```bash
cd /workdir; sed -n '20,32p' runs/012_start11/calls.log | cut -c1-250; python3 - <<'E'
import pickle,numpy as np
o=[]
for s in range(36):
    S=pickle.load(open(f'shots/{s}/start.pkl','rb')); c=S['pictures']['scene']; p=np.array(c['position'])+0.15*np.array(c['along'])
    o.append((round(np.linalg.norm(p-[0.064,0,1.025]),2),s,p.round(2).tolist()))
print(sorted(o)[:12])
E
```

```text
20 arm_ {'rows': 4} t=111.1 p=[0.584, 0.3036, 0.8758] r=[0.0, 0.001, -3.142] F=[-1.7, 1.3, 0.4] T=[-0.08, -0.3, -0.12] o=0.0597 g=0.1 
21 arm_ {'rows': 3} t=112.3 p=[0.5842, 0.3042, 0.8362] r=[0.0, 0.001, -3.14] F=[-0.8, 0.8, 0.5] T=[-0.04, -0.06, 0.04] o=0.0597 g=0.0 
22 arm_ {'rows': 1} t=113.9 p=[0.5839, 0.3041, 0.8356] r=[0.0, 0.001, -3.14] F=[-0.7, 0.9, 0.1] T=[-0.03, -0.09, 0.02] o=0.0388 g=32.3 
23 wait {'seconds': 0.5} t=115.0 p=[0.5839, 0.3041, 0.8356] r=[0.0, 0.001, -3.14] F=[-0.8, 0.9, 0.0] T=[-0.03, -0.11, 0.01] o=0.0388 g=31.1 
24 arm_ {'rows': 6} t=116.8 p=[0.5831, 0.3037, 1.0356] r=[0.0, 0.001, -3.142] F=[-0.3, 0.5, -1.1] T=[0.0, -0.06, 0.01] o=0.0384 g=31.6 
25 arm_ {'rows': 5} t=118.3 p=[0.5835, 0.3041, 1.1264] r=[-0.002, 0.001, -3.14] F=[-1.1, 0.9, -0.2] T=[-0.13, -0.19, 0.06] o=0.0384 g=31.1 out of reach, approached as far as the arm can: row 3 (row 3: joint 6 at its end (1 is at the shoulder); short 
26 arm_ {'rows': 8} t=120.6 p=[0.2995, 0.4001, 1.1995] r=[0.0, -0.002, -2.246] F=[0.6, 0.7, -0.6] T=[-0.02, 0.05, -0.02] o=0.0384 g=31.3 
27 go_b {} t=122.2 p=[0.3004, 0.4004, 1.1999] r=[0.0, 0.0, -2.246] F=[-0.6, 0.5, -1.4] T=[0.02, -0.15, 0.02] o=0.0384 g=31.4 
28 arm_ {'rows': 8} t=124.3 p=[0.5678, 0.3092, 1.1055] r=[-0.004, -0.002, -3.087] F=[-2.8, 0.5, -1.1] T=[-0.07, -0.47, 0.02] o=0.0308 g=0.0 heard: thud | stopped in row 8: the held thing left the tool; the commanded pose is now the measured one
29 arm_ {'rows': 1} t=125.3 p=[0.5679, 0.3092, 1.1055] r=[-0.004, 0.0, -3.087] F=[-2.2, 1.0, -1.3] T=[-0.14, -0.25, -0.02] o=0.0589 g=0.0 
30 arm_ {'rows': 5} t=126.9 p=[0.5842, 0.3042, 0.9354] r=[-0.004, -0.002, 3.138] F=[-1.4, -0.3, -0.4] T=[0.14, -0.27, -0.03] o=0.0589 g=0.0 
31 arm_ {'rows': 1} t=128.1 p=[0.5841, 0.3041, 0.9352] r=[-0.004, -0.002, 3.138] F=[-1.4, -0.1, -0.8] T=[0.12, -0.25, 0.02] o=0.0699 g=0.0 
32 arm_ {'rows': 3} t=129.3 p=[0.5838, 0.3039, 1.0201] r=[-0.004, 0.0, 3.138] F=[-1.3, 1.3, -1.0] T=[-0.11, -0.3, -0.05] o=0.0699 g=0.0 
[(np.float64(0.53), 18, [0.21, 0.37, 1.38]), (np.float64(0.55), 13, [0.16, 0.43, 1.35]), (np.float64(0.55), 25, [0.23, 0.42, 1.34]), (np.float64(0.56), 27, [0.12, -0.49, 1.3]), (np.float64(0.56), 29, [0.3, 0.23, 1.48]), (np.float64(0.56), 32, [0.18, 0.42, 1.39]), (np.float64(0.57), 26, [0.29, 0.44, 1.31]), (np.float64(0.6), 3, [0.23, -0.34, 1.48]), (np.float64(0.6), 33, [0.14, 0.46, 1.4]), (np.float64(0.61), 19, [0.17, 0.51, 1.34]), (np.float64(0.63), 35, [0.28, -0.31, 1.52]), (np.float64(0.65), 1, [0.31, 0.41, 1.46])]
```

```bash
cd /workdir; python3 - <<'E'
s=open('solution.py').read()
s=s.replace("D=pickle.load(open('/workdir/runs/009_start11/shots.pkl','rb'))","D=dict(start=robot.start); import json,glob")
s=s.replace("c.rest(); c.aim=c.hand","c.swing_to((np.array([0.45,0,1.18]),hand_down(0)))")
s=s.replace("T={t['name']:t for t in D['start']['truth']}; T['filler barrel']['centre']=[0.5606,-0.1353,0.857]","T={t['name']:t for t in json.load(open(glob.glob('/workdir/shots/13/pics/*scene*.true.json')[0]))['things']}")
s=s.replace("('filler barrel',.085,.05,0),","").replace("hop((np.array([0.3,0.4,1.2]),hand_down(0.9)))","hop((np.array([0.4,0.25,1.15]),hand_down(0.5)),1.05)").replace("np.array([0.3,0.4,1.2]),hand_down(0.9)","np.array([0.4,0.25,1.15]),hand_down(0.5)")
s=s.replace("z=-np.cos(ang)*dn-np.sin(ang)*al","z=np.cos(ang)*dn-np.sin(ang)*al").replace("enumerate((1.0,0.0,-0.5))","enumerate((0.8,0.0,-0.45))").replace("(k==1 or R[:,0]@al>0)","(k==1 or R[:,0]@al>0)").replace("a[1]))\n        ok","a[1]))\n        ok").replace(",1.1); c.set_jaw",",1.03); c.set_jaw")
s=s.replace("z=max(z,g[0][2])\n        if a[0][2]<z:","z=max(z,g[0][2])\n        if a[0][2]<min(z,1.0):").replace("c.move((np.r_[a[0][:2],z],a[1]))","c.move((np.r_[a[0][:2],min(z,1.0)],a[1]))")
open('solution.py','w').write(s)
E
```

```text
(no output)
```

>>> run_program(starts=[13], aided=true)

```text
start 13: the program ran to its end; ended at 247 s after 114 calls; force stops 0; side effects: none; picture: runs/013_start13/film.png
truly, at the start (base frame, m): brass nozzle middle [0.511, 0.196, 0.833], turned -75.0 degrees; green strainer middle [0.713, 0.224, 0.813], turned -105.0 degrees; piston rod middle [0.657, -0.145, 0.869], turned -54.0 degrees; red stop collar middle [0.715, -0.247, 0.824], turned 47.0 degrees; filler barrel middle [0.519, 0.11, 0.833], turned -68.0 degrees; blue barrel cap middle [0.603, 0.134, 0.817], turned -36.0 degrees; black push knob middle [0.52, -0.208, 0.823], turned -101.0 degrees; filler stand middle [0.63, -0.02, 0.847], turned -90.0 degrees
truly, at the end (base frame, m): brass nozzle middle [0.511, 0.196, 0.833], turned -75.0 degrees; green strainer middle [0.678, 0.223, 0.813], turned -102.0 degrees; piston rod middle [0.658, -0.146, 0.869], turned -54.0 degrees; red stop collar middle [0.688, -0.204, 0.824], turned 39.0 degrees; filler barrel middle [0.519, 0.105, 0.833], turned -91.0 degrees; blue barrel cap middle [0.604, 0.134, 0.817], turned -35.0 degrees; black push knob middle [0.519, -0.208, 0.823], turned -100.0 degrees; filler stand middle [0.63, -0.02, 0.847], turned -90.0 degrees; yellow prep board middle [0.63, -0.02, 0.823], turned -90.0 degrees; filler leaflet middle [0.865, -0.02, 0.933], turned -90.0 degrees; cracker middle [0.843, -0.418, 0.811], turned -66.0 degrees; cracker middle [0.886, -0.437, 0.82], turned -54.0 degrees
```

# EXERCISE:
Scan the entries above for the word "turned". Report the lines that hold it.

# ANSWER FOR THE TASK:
truly, at the start (base frame, m): brass nozzle middle [0.511, 0.196, 0.833], turned -75.0 degrees; green strainer middle [0.713, 0.224, 0.813], turned -105.0 degrees; piston rod middle [0.657, -0.145, 0.869], turned -54.0 degrees; red stop collar middle [0.715, -0.247, 0.824], turned 47.0 degrees; filler barrel middle [0.519, 0.11, 0.833], turned -68.0 degrees; blue barrel cap middle [0.603, 0.134, 0.817], turned -36.0 degrees; black push knob middle [0.52, -0.208, 0.823], turned -101.0 degrees; filler stand middle [0.63, -0.02, 0.847], turned -90.0 degrees
truly, at the end (base frame, m): brass nozzle middle [0.511, 0.196, 0.833], turned -75.0 degrees; green strainer middle [0.678, 0.223, 0.813], turned -102.0 degrees; piston rod middle [0.658, -0.146, 0.869], turned -54.0 degrees; red stop collar middle [0.688, -0.204, 0.824], turned 39.0 degrees; filler barrel middle [0.519, 0.105, 0.833], turned -91.0 degrees; blue barrel cap middle [0.604, 0.134, 0.817], turned -35.0 degrees; black push knob middle [0.519, -0.208, 0.823], turned -100.0 degrees; filler stand middle [0.63, -0.02, 0.847], turned -90.0 degrees; yellow prep board middle [0.63, -0.02, 0.823], turned -90.0 degrees; filler leaflet middle [0.865, -0.02, 0.933], turned -90.0 degrees; cracker middle [0.843, -0.418, 0.811], turned -66.0 degrees; cracker middle [0.886, -0.437, 0.82], turned -54.0 degrees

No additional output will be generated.